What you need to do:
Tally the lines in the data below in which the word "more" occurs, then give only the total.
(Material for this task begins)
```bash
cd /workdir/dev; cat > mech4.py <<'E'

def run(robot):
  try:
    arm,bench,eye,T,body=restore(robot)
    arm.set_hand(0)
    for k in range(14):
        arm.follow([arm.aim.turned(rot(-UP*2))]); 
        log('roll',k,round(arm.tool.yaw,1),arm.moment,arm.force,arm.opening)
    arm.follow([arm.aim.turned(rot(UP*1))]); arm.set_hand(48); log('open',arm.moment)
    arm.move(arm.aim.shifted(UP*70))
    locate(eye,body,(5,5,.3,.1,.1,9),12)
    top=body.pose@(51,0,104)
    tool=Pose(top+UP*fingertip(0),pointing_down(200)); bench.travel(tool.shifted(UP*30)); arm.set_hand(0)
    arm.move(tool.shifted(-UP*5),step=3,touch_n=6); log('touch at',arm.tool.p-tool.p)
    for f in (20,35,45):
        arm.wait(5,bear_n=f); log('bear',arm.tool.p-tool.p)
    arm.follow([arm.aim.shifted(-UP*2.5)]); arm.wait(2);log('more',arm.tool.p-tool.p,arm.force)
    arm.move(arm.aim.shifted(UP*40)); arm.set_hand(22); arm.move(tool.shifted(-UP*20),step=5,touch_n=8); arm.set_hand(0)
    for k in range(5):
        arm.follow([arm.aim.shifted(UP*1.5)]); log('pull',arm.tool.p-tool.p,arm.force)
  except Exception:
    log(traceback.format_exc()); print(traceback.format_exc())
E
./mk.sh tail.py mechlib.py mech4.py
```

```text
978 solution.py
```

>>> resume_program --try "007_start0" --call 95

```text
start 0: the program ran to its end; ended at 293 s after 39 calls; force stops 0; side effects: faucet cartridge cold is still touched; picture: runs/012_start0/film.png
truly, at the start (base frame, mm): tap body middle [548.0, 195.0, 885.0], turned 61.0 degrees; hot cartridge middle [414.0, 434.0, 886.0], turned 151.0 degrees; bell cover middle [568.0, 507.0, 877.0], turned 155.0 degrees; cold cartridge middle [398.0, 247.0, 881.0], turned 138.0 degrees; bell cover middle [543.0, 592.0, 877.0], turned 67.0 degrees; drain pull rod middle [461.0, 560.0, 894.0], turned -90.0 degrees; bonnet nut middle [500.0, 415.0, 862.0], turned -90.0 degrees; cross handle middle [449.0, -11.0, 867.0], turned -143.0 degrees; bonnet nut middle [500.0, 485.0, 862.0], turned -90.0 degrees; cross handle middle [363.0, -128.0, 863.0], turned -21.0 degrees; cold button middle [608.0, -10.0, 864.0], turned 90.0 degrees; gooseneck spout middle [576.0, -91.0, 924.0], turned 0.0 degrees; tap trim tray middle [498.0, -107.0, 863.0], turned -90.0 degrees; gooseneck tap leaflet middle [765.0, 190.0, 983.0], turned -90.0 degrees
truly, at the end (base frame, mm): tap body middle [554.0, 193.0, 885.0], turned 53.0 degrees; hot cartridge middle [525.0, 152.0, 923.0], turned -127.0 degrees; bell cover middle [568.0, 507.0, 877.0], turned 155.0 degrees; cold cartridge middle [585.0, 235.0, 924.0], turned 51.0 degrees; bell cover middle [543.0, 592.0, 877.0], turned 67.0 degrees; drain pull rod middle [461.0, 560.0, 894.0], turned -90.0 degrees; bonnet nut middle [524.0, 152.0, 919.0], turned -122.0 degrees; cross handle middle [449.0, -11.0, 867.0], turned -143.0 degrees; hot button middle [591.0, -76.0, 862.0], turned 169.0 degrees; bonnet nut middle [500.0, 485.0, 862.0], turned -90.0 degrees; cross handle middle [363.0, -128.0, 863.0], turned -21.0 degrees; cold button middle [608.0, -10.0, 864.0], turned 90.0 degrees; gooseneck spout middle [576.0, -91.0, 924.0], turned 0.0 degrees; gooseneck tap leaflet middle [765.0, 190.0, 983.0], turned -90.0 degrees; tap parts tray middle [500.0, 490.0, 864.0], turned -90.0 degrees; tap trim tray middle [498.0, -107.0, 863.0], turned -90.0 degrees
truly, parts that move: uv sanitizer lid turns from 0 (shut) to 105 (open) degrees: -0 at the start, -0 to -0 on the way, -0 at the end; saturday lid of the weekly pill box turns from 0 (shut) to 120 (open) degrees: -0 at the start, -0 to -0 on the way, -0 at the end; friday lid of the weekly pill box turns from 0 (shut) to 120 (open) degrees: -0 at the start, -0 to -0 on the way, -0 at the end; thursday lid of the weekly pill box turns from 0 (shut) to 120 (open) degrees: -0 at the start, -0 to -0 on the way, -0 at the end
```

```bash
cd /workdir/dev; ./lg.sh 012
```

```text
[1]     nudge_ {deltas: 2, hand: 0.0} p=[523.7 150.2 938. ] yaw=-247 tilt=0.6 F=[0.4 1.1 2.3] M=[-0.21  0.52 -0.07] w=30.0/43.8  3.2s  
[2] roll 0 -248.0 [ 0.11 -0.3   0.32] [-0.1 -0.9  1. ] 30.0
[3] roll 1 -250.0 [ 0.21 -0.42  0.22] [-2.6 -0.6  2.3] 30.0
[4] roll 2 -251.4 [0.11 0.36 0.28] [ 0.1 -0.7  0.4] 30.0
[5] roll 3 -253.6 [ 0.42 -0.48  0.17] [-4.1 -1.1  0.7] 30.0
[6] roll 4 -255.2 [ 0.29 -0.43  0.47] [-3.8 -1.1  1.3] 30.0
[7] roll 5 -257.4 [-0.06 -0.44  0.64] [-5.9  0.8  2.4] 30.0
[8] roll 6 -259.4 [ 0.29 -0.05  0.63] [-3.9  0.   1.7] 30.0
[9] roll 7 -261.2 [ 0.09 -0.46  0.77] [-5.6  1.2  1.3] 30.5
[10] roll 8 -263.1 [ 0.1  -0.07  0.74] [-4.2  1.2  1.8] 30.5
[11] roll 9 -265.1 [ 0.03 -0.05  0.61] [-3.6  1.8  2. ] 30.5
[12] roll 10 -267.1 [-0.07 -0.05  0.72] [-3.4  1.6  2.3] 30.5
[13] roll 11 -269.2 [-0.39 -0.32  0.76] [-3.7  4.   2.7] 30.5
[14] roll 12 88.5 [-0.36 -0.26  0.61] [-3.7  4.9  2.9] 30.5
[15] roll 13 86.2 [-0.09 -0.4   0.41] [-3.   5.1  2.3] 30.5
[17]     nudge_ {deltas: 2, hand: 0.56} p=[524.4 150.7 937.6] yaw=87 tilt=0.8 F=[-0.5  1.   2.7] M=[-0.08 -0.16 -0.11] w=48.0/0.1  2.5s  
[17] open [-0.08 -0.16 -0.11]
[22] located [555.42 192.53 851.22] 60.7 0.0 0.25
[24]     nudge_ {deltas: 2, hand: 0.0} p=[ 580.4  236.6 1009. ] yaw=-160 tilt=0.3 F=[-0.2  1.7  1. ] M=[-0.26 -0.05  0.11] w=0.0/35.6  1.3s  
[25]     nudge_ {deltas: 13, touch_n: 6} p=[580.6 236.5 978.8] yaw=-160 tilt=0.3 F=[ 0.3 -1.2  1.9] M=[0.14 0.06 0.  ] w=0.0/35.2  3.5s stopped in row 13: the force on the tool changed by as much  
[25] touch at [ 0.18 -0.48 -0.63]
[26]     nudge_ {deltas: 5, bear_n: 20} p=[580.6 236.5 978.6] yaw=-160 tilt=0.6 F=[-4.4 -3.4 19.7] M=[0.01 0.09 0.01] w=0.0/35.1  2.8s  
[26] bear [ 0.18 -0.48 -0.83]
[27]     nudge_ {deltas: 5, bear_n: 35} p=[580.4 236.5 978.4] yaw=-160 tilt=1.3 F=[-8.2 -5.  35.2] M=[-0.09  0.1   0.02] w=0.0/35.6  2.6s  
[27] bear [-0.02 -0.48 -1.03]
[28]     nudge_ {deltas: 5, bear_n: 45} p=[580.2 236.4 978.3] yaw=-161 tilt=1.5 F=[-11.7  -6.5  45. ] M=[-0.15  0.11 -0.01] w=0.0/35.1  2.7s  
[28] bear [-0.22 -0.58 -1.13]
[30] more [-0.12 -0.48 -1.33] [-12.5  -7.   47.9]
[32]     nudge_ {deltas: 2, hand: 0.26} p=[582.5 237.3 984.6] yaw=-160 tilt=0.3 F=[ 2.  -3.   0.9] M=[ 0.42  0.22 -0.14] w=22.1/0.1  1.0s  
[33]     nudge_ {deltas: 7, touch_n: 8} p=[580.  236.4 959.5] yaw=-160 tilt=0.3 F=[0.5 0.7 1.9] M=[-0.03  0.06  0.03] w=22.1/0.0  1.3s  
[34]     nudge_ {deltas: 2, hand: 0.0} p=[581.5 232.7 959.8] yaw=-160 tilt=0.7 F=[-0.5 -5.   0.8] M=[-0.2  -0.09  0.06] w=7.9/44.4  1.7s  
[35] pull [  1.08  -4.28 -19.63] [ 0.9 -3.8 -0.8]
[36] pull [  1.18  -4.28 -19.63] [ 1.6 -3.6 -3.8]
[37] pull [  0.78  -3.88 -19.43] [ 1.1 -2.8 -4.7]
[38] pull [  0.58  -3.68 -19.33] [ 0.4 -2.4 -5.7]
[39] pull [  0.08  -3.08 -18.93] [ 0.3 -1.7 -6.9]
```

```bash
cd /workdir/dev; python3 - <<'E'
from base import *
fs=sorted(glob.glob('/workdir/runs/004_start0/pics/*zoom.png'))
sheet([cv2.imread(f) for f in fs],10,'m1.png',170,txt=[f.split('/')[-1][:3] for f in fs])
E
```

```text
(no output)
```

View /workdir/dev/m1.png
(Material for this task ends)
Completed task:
2